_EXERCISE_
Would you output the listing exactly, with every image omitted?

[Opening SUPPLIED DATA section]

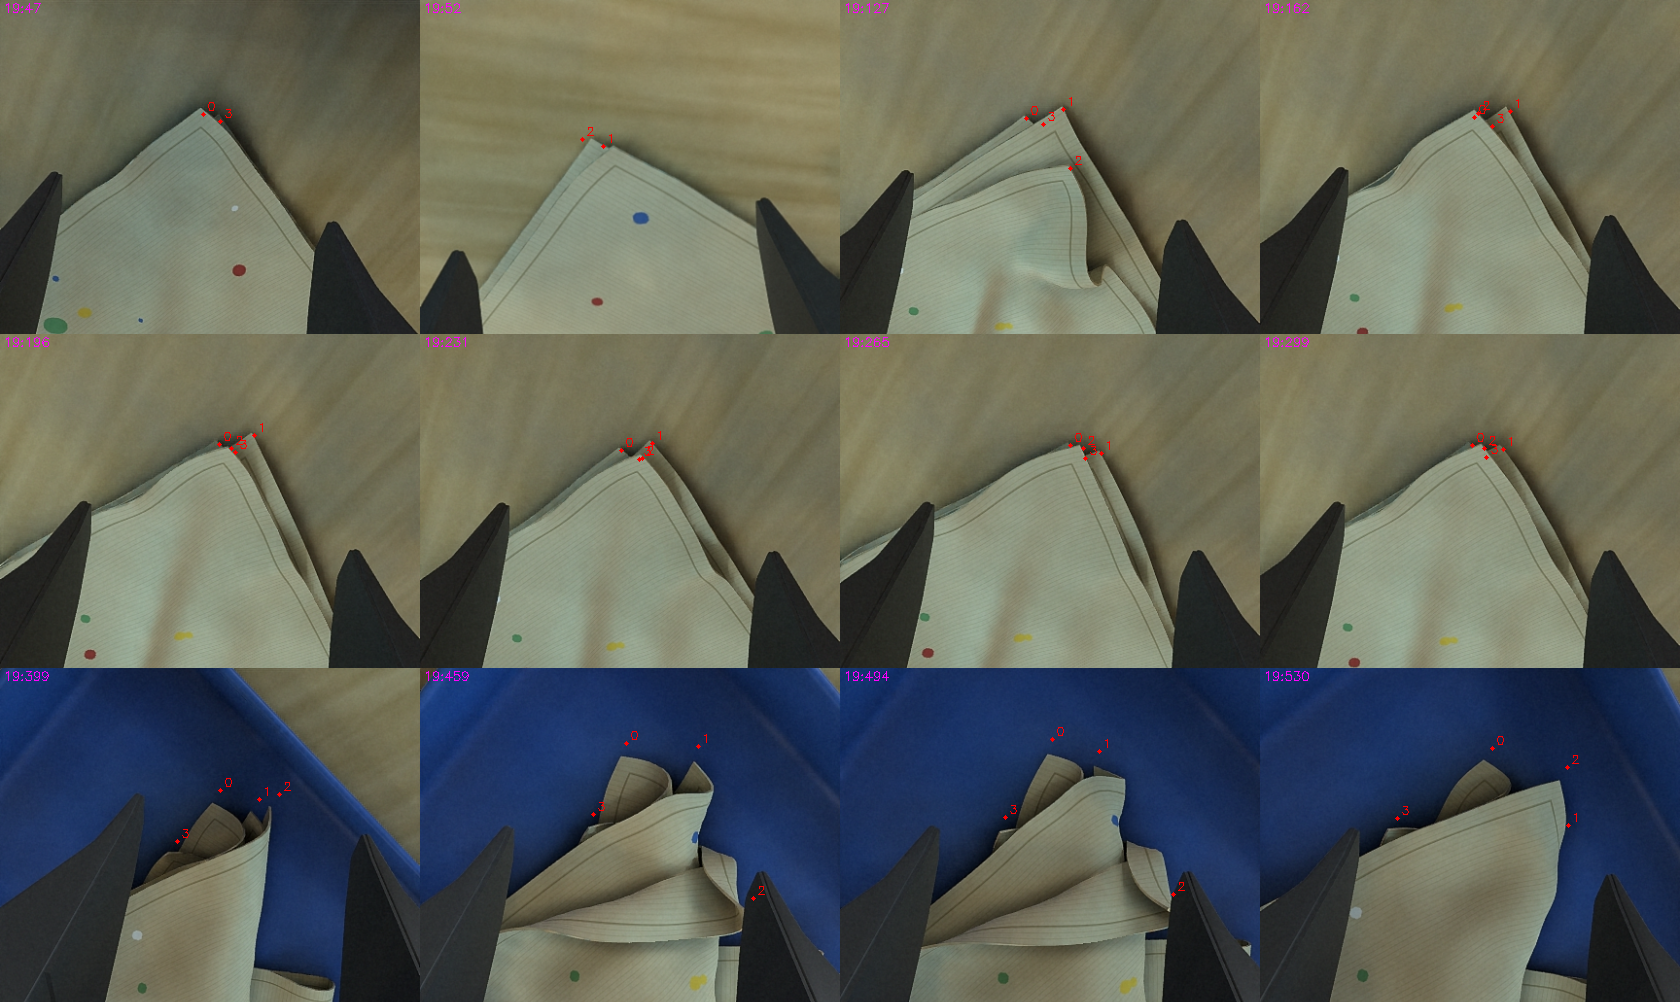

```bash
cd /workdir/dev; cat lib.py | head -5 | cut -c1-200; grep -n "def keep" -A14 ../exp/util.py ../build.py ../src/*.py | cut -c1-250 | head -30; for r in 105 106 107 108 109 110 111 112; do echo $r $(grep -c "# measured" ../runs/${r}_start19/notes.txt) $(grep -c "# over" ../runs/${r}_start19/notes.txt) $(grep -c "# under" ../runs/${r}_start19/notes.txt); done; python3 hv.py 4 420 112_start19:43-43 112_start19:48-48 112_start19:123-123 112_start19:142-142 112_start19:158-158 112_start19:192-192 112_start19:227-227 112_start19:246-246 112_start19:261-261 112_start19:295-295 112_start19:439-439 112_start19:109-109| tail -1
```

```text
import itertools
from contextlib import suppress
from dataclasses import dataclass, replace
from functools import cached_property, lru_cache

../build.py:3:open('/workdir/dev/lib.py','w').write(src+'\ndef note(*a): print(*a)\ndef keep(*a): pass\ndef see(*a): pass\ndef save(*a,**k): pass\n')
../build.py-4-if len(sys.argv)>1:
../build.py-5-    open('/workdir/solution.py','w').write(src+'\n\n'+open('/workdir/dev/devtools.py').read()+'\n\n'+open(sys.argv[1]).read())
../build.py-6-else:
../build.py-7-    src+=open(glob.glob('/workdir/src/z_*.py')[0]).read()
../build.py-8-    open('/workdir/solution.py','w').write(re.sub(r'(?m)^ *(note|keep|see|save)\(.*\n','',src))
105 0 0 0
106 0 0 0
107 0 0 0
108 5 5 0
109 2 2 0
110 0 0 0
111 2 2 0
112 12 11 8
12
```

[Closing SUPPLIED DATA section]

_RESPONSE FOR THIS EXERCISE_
```bash
cd /workdir/dev; cat lib.py | head -5 | cut -c1-200; grep -n "def keep" -A14 ../exp/util.py ../build.py ../src/*.py | cut -c1-250 | head -30; for r in 105 106 107 108 109 110 111 112; do echo $r $(grep -c "# measured" ../runs/${r}_start19/notes.txt) $(grep -c "# over" ../runs/${r}_start19/notes.txt) $(grep -c "# under" ../runs/${r}_start19/notes.txt); done; python3 hv.py 4 420 112_start19:43-43 112_start19:48-48 112_start19:123-123 112_start19:142-142 112_start19:158-158 112_start19:192-192 112_start19:227-227 112_start19:246-246 112_start19:261-261 112_start19:295-295 112_start19:439-439 112_start19:109-109| tail -1
```

```text
import itertools
from contextlib import suppress
from dataclasses import dataclass, replace
from functools import cached_property, lru_cache

../build.py:3:open('/workdir/dev/lib.py','w').write(src+'\ndef note(*a): print(*a)\ndef keep(*a): pass\ndef see(*a): pass\ndef save(*a,**k): pass\n')
../build.py-4-if len(sys.argv)>1:
../build.py-5-    open('/workdir/solution.py','w').write(src+'\n\n'+open('/workdir/dev/devtools.py').read()+'\n\n'+open(sys.argv[1]).read())
../build.py-6-else:
../build.py-7-    src+=open(glob.glob('/workdir/src/z_*.py')[0]).read()
../build.py-8-    open('/workdir/solution.py','w').write(re.sub(r'(?m)^ *(note|keep|see|save)\(.*\n','',src))
105 0 0 0
106 0 0 0
107 0 0 0
108 5 5 0
109 2 2 0
110 0 0 0
111 2 2 0
112 12 11 8
12
```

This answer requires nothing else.